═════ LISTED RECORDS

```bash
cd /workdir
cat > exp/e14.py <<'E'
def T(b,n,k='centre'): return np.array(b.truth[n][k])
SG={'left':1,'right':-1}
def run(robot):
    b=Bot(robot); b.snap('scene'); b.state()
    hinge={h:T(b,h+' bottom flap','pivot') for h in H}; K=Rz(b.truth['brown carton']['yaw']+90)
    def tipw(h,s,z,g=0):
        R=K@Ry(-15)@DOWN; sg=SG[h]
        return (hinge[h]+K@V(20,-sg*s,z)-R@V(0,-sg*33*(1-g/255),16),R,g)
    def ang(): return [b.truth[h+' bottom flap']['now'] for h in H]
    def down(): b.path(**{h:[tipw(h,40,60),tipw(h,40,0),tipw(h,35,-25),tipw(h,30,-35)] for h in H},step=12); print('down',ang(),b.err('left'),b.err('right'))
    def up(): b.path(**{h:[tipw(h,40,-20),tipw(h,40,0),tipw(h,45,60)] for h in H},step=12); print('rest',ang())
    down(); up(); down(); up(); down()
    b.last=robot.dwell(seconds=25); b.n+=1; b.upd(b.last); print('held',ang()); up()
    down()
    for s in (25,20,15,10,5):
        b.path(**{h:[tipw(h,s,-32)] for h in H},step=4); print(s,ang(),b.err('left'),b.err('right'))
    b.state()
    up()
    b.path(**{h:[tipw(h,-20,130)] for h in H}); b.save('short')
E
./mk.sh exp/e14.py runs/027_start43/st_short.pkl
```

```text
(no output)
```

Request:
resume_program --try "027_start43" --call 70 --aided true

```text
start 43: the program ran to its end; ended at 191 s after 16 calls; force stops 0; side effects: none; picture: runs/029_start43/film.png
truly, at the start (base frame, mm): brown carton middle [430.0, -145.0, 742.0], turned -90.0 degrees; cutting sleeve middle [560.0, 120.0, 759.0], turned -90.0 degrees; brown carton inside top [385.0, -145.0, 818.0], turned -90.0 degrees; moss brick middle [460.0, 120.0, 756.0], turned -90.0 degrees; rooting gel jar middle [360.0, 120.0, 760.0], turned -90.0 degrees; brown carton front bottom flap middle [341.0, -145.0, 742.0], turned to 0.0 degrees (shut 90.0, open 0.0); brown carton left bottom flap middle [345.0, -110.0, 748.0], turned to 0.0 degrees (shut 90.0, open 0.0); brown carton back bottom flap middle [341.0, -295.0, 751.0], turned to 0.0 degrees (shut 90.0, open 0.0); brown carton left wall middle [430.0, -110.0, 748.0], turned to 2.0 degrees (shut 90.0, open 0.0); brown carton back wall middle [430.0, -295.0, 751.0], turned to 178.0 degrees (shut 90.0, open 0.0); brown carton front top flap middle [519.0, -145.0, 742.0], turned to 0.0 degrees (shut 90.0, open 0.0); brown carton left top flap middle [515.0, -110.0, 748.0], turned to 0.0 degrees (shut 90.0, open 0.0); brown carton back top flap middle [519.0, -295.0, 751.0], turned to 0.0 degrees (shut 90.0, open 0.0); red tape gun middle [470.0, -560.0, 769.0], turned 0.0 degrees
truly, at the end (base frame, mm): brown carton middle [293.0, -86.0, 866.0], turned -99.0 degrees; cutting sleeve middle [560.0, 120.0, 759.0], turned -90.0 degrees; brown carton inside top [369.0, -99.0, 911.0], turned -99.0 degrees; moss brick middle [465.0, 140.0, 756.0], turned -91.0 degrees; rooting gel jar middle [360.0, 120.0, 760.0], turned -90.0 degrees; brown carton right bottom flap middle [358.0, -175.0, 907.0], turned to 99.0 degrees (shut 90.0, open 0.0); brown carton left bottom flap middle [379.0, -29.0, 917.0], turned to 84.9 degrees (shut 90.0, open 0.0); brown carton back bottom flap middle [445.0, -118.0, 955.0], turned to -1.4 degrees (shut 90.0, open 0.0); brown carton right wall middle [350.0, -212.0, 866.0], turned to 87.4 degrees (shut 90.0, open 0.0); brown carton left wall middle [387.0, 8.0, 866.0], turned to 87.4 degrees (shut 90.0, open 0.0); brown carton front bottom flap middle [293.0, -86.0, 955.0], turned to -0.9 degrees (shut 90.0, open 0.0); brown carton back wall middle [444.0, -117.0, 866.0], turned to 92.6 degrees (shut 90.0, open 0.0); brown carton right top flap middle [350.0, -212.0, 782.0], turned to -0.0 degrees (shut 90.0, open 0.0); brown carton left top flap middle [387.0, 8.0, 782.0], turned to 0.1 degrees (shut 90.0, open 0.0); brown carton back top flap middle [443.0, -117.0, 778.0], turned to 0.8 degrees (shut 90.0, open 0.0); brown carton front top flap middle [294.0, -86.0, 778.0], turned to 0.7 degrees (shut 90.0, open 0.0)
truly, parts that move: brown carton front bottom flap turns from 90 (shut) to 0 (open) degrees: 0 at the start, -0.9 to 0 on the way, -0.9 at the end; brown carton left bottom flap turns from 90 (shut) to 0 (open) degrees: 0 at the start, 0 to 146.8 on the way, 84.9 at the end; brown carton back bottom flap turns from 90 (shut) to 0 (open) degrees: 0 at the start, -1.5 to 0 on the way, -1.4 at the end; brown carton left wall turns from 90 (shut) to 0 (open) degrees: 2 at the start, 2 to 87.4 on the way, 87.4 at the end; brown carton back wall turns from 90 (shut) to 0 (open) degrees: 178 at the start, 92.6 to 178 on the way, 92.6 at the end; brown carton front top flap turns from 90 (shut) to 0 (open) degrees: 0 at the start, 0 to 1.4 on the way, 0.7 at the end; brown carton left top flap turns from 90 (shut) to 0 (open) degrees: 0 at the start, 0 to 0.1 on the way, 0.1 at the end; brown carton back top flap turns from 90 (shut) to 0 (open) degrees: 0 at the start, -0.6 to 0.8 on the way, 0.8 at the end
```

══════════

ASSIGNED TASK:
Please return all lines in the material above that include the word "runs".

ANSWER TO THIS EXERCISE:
./mk.sh exp/e14.py runs/027_start43/st_short.pkl
start 43: the program ran to its end; ended at 191 s after 16 calls; force stops 0; side effects: none; picture: runs/029_start43/film.png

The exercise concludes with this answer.